DBS researchers in partnership with Tata Consultancy Services (TCS) have found businesses in Australia ahead of the global average in their use of data and analytics.
New research shows that Australian businesses are punching well above their weight when it comes to data maturity – the measure of how well data is integrated into decision-making and activities – something that was critical in the digital transformation many needed to survive the pandemic.
Results showed a clear correlation between higher levels of data maturity and increased performance, regardless of the size, type, or maturity of the organisation.
Researchers at Deakin Business School partnered with Tata Consultancy Services (TCS) – a global leader in IT services and consulting – to develop the ‘State of Data and Analytics in Australian Organisations’ report, laying out the level of data maturity in Australian businesses and how it impacts business effectiveness.
The TCS Datom™ (Data and Analytics Target Operating Model) framework was used as a guideline for participants to self-assess their respective organisational levels of data maturity.
The average score from participating organisations was around three, indicating that Australian businesses are faring better than others surveyed by TCS globally, where the average score is below two.
More than 70 per cent of Australian participants said investment in data and analytics had increased during the pandemic.
Alfred Deakin Professor Mike Ewing, Executive Dean of Deakin’s Faculty of Business and Law, said every organisation was forced to become a digital organisation during the pandemic.
“The pandemic reinforced the role of data and analytics for business survivability and performance. The digital change that would have previously happened over a decade happened in one year,” Professor Ewing said.
Professor Ewing said the report offered important insights to guide business decision-makers on leveraging the best-practices of data and analytics to keep driving their digital transformation journey post-pandemic.
“Unleashing the true potential of data enables faster decision-making, better customer experience and reveals new revenue opportunities.
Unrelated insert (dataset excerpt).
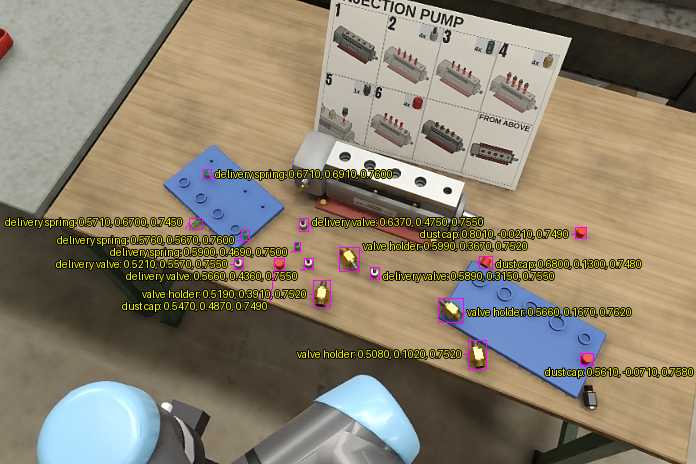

It helps organisations develop stronger business models, adapt to rapidly changing market dynamics, and deliver highly personalised products and services,” he said.
The report shows Australian businesses can grow data maturity in three important ways: improve data literacy, evangelise data-centricity, and develop a holistic data strategy and roadmap.
Report co-author, Deakin Business School Associate Professor Ambika Zutshi said the research identified that for a digital transformation to be truly successful an organisation must take its people along the journey as well.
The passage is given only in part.